Sorea swerved sharply into view, soaring over Socrates’ head and beating his wings hard to kill his momentum. Massive talons wrapped gently around my outstretched arm, and Selene held out her hands beneath his beak while he heaved up a message.
“Only in Rome,” Socrates muttered in disgust, watching my messenger eagle vomit a roll of papyrus into Selene’s cupped hands.
Selene unfurled the message and tilted the sheet so the four of us could read it.
“Oh no,” Scythas breathed.
“What does it say?” Socrates demanded. I read it again, just to be sure. It didn’t take me long - the message was only a single word.
“Behold.”
The oracles hollered as another eagle swept through the courtyard. Socrates snorted, spinning on his heel, and stepped forward as the supporting column in front of us exploded. Griffon surged through the flying shrapnel, thirty pankration hands blazing around him. Socrates raised a disdainful hand, weaving a hundred truths into that simple motion, and -
“This is justice,” my father told me.
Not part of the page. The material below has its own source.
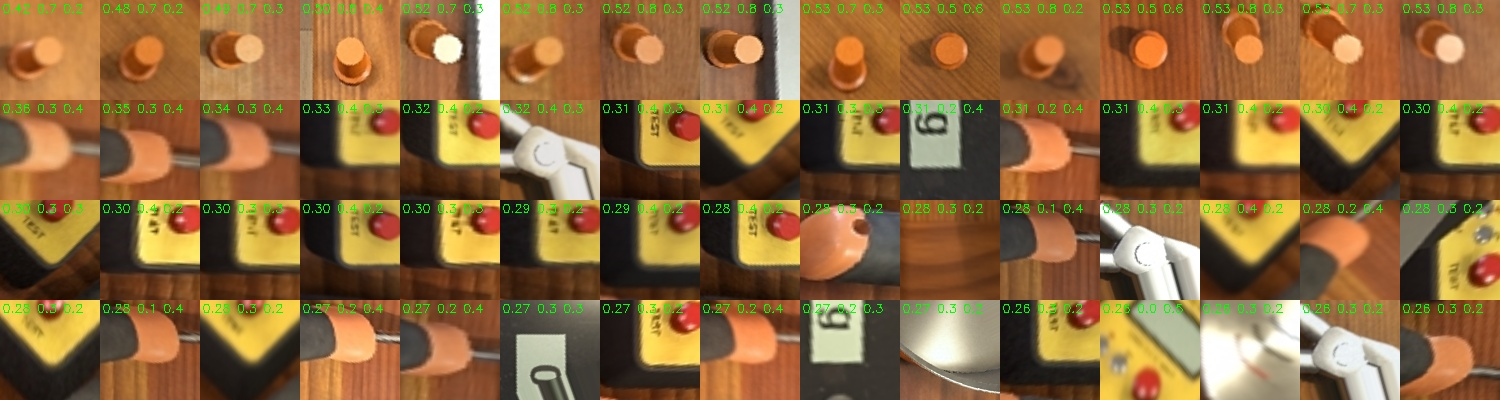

The bisected corpse of the fallen sun god reached up and laid its incomprehensible palm over my eyes. “Remember its face.”
- Griffon assaulted us all with a memory of something that even he couldn’t fully recall. Instead of the vivid clarity that Socrates had forced upon me with his remembrance of war, this was entirely a question of shock and awe. It was rough, and it was dirty. There was no particular argument being made - only a statement.
The former Young Aristocrat of the Rosy Dawn struck us all with the entrancing wonder of the fallen sun god. And in the split second that it took Socrates to shake it, Griffon closed the gap and punched him in the throat.